Ressourcen, die angesichts der ohnehin knappen Personaldecke bei der Kripo in Bereichen wie Cum-Ex fehlen könnten. Daher fiel die Antwort aus dem Hause Reul äußerst zurückhaltend aus. Tenor: In erster Linie fallen Steuervergehen in „die originäre Zuständigkeit der Finanzbehörden.“ Sprich der Steuerfahndung. Noch kämpfen die Parteifreunde Biesenbach und Reul für sich alleine.

Anderer Skandal, ähnlich nebulös:

Auch im zweiten großen Finanzskandal, der die Gemüter aktuell bewegt, kommen täglich neue Einzelheiten ans Licht: Beschäftigte der Finanzaufsichtsbehörde Bafin haben in den Monaten vor dem Wirecard-Skandal verstärkt mit Aktien des Münchner Finanzdienstleisters gehandelt. Im ersten Halbjahr 2020 seien 2,54 Prozent aller gemeldeten privaten Finanzgeschäfte von Bafin-Mitarbeitern auf Geschäfte mit Wirecard-Papieren zurückgegangen, sagte ein Sprecher des Bundesfinanzministeriums am Freitag in Berlin. Im Jahr 2019 wären dagegen 1,7 Prozent aller privaten Finanzgeschäfte von Bafin-Beschäftigten auf Wirecard entfallen.

So kommentierten FOCUS Online-Leser diesen Beitrag:

"Mit dem Abzug von dringend für die Ermittlungen im Falle des Cum-Ex-Skandal benötigte Kriminalbeamte, setzt Herr Reul fort, was sein Partei-Kollege Schäuble als Bundesfinanzminister über Jahre getan hatte, die Aufklärung der Cum-Ex-Geschäfte zu verzögern. Es ist atemberaubend, wie deutsche Politiker mit dem Steuerbetrug von mehreren Milliarden umgehen. Kleine Steuersünder werden unnachgiebig von den Finanzbehörden verfolgt."
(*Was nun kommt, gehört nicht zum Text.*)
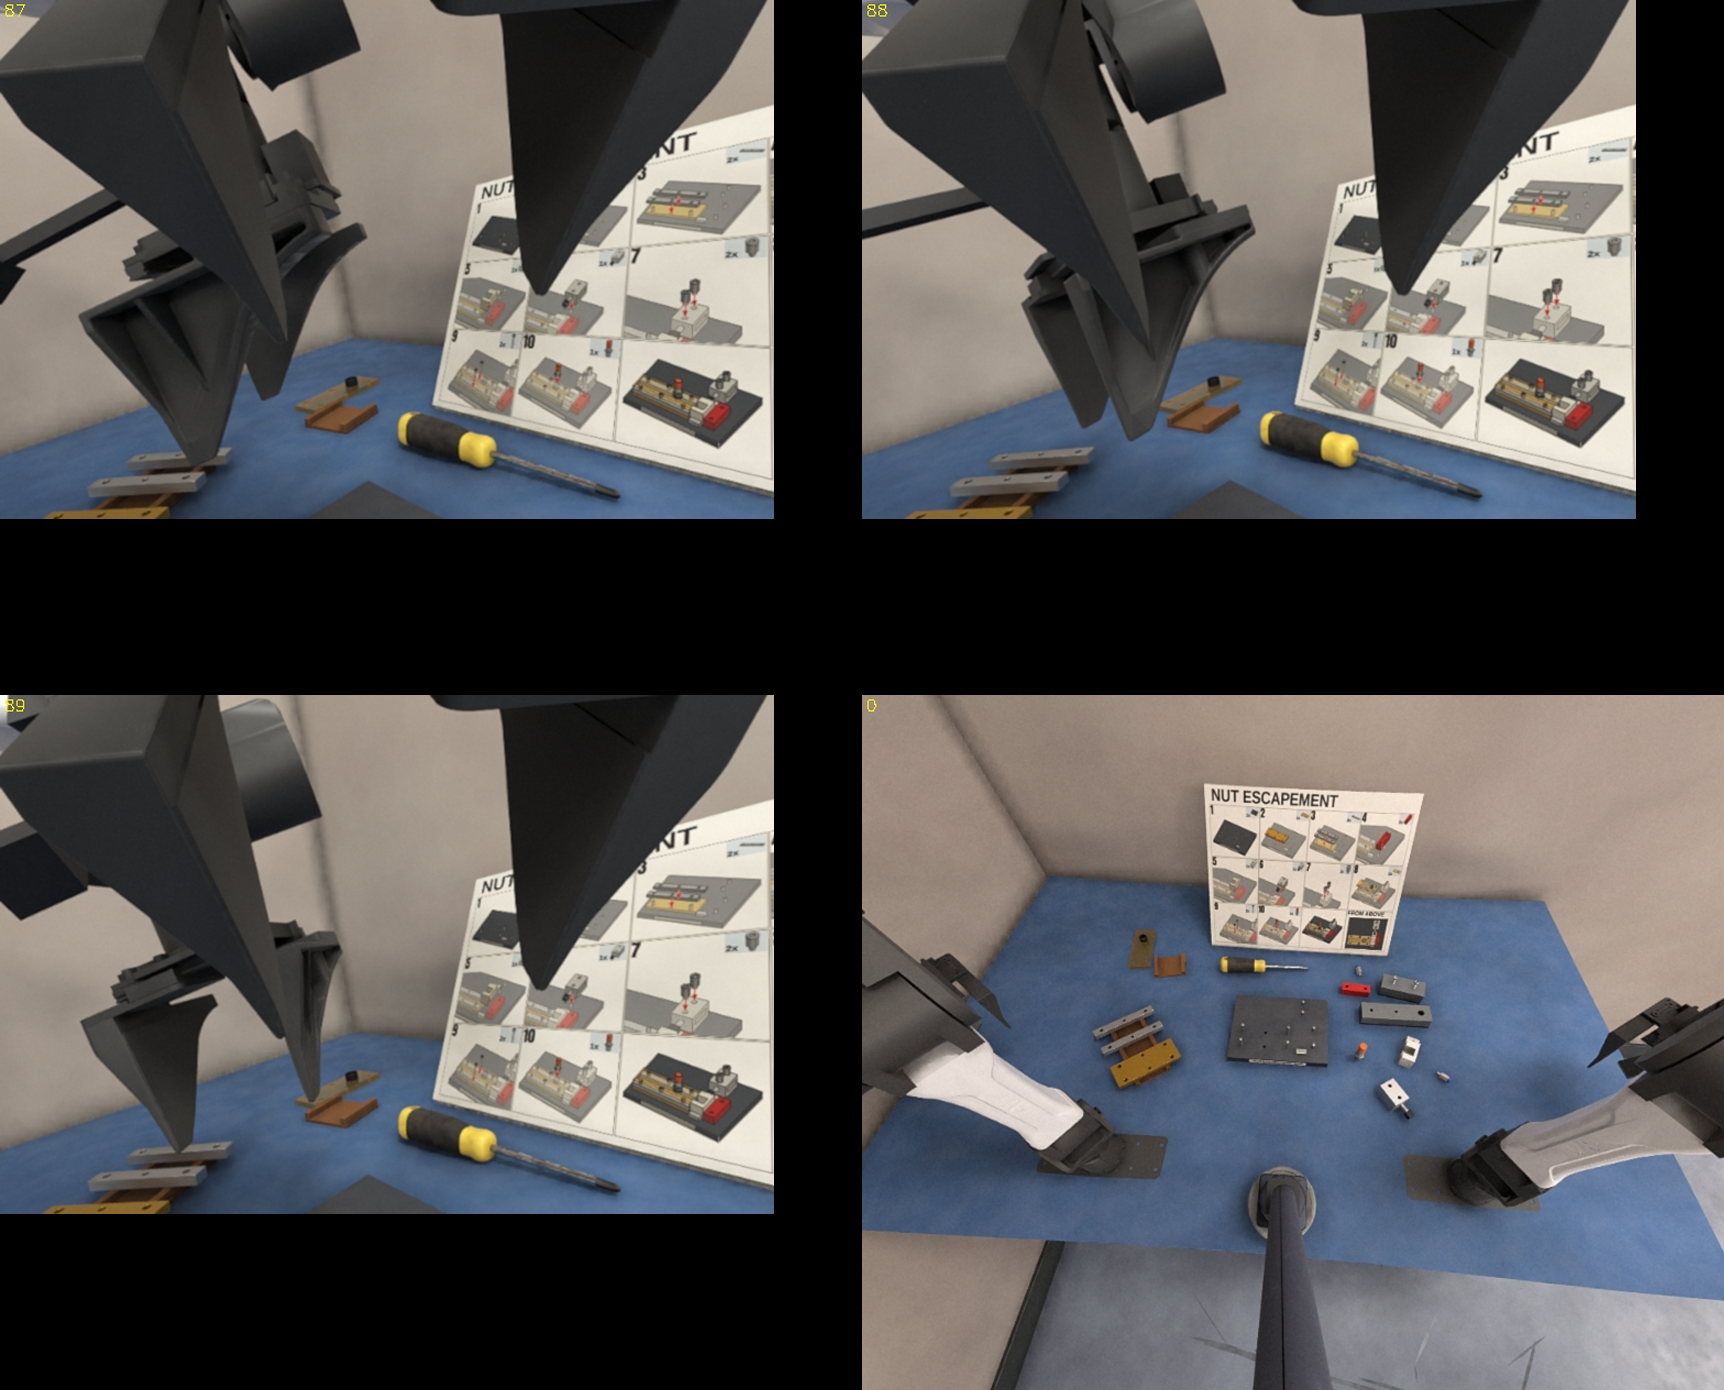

"Wenn ich 30 Euro Bonus der Krankenkasse vergessen habe, wird das sofort automatisch in der Datenverarbeitung des Finanzamts aufgedeckt und korrigiert. Es geht also beim kleinen Mann! Wenn hier tragende Säulen unserer ehrenwerten Gesellschaft Milliarden abzocken wird von der Politik und den Finanzbehörden erst mal weg geschaut. Besonders wenn ein Finanzminister Scholz gut bekannt ist mit einem Hauptinitiator Christian Olearius, ehemaliger Chef des Bankhaus M.M. Warburg. Dann heuert man sich noch den stellvertretender Bundesvorsitzender der Mövenpicker-Partei (FDP) Herrn Kubicki als Anwalt an und der wird das sicher richten."